With the piped ganache set sufficiently, I used my marble slab to re-temper the semisweet chocolate and ladled that over the mold, filling over each square of ganache and then tapping (again) to remove air bubbles. It's not that I have a compulsion about this: It's that air is the enemy of shelf life on the inside of molded chocolates, and on the outside it makes unsightly holes in the surface of the candy. Check out the finished product at left -- all that banging away paid off. Anyway, after scraping down the mold I let it sit for 15 minutes to crystallize the chocolate, then stashed it in the refrigerator for another 20 minutes. This contracts the chocolate and makes it easy to unmold. I turned the candies out onto the cutting board, and here is where my untidy mold cleaning, which I mentioned above, told its tale: My chocolates all had skirts on them. Most of them easily chipped off and left clean edges, but it was a far cry from the neat turnouts the pros routinely get. I'm giving these bonbons a B for the following reasons: The chocolate tempered well and came out with a shine, and the ganache is  flavorful and beautifully textured. However, it's a tad runny for comfortable eating, and the decoration of the chocolate is not compelling. Execution of the shell mold was too sloppy, and I could have left the pieces for a little while longer for a smoother turnout. Not a terrible result for an afternoon's effort. And my official taste tester keeps making off with these. He's quite a food critic, so if these candies weren't tasty I wouldn't have to be sneaking aside the ones I promised to mail to a couple of people...
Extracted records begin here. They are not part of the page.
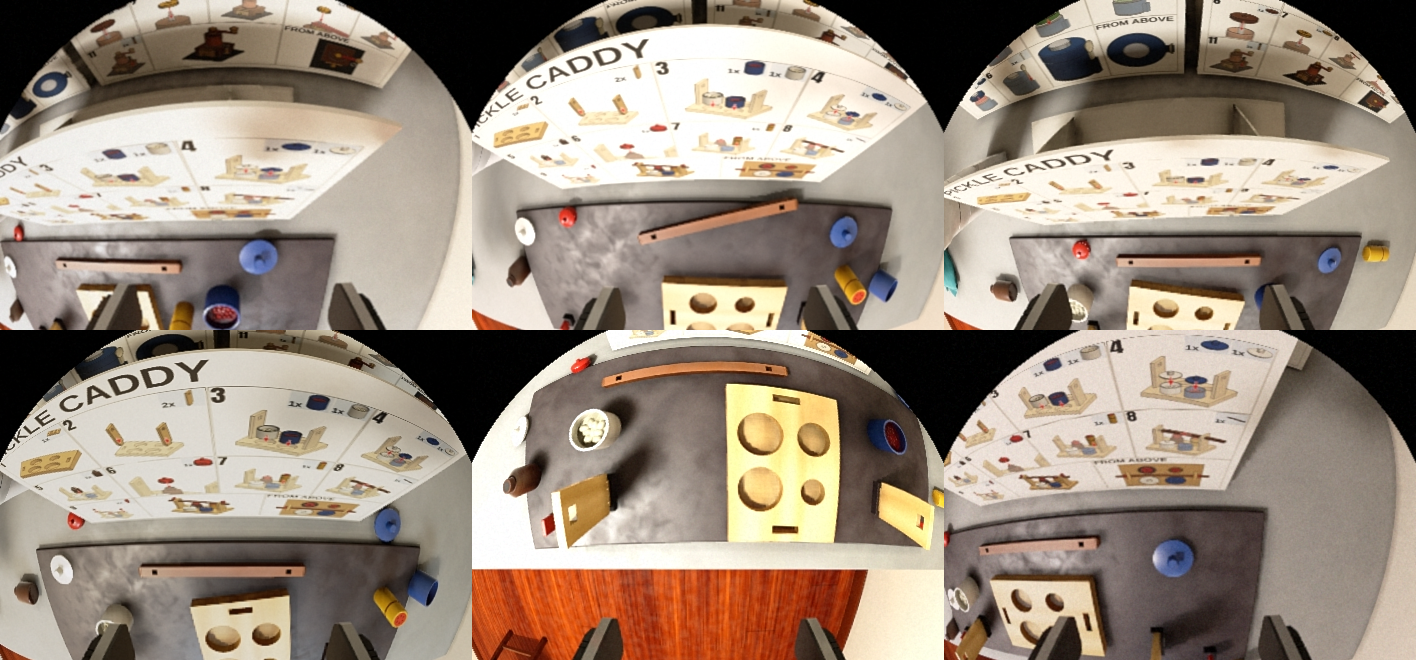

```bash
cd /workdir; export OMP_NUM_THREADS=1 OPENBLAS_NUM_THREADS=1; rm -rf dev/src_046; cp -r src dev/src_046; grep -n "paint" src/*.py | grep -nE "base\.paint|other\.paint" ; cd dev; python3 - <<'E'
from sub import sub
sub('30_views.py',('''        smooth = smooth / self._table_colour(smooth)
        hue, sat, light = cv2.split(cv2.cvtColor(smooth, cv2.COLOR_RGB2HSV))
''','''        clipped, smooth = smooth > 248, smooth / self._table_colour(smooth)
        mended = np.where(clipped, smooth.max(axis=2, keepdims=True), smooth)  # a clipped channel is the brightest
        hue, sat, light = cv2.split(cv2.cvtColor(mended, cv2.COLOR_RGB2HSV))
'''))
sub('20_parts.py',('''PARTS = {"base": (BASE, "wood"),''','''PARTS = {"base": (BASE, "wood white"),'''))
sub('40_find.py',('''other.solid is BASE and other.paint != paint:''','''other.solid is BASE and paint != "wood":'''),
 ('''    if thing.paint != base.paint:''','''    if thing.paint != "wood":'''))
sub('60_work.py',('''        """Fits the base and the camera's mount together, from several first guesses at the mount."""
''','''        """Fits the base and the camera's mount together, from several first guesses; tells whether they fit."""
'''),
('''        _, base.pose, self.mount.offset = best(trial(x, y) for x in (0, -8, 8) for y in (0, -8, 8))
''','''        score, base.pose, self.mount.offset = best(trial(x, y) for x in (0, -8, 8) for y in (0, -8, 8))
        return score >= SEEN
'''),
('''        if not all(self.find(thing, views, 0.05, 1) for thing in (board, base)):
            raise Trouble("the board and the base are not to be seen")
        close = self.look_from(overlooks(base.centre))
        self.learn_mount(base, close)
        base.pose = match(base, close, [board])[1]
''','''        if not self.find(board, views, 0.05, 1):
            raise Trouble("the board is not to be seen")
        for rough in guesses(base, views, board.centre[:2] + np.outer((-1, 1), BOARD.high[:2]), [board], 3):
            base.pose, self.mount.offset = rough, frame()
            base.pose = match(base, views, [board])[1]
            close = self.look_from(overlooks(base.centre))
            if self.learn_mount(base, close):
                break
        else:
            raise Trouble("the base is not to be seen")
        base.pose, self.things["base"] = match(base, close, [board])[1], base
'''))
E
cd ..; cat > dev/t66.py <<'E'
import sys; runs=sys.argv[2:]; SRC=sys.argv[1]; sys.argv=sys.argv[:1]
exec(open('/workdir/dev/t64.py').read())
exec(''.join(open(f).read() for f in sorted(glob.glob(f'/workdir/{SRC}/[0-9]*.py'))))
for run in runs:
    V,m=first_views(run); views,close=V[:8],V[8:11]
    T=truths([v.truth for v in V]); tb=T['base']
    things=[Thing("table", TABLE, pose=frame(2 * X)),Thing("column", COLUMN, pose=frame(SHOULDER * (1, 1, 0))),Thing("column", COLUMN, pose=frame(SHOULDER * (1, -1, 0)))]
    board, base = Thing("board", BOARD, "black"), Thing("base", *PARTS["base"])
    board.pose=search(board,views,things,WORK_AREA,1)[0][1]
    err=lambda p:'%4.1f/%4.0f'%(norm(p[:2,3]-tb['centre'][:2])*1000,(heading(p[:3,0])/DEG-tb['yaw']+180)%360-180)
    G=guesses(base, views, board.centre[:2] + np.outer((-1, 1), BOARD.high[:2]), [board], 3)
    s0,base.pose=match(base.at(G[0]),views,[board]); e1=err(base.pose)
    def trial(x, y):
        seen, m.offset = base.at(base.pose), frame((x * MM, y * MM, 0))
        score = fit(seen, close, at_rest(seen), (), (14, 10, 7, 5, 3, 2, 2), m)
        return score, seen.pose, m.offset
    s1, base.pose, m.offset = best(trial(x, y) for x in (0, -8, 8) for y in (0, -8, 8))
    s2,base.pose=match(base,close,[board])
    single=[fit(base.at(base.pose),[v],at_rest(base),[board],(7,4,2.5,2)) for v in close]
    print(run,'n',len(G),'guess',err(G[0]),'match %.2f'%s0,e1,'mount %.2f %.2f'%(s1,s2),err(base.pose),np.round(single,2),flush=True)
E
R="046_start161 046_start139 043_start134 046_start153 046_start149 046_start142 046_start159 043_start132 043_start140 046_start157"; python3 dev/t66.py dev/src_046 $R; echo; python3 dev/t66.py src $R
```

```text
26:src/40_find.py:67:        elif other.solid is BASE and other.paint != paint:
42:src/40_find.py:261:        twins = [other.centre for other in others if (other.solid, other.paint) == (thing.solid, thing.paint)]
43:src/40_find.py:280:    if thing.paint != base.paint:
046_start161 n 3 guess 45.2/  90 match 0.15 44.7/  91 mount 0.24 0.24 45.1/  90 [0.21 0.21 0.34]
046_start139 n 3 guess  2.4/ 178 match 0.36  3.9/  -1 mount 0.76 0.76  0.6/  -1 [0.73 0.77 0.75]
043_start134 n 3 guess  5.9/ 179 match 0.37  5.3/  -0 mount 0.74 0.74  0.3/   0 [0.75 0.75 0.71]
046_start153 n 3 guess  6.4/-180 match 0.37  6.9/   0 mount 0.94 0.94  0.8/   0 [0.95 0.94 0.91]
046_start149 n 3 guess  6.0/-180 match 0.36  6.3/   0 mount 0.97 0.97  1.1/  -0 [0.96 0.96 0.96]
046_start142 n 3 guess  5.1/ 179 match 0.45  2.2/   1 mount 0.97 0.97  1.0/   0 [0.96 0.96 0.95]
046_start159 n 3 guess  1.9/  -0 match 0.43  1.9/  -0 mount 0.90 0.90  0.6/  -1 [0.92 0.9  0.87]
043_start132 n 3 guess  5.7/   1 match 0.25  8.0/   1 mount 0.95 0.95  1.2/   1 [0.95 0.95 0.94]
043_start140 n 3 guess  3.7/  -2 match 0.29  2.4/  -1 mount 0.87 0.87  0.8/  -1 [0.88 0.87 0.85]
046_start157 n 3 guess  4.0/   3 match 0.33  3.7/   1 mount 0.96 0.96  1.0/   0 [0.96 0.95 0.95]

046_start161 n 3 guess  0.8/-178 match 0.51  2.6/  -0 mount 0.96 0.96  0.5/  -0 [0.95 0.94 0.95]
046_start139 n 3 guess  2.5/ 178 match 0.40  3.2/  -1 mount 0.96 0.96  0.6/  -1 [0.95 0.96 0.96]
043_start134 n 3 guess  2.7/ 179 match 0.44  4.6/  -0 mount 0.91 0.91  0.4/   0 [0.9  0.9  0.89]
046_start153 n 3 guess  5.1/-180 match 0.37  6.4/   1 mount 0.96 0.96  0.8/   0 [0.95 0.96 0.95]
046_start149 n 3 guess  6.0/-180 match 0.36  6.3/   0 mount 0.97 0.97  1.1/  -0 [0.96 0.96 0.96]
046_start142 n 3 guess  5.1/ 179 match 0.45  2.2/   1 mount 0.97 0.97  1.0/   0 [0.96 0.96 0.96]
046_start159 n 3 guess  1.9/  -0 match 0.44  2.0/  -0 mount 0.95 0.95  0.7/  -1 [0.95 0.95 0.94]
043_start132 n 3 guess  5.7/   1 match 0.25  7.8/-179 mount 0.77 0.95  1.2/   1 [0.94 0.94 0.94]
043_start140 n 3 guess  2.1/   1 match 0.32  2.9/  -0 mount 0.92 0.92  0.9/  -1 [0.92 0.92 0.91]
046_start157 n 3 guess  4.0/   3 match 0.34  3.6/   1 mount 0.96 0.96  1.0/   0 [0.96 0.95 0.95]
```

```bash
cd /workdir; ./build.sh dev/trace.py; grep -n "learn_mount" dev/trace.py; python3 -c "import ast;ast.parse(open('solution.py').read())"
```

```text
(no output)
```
Wednesday, February 24, 2010

Caramel: Sweet, sticky success.

I've been wrestling with caramel recipes lately, throwing out one batch (that one hurt; the raspberry puree wasn't cheap) before studying up and coming out with an acceptable offering. My passionfruit caramel was quickly munched up by my husband, his colleagues, and my work buddies as well. The key to caramels: lack of humidity and abundant patience. This batch was a standard soft-caramel recipe using sweetened condensed milk. I like this type because it reminds me of being a kid. But I decided to zing it up a bit, so when the cooking temperature reached 240 F, I added 250 grams of passionfruit concentrate. Note for next time: Heat the concentrate to boiling so it won't slack back the batch quite so much. Caramels take a lot of stirring to prevent scorching the pan, and a lot of doctoring so the stirring won't crystallize the mass. I doctored with corn syrup (standard, not high-fructose). Next time I'll go with straight glucose, which is the supercharged variety of good ol' Karo, and see how things go. Anyway, once the caramel set up I had the devils time cutting it. I need to find a trick for that. But the enrobing went easily and I used cocoa-butter transfer sheets to put on the design. Next up: shell-molded fondants, perhaps cherry cordials.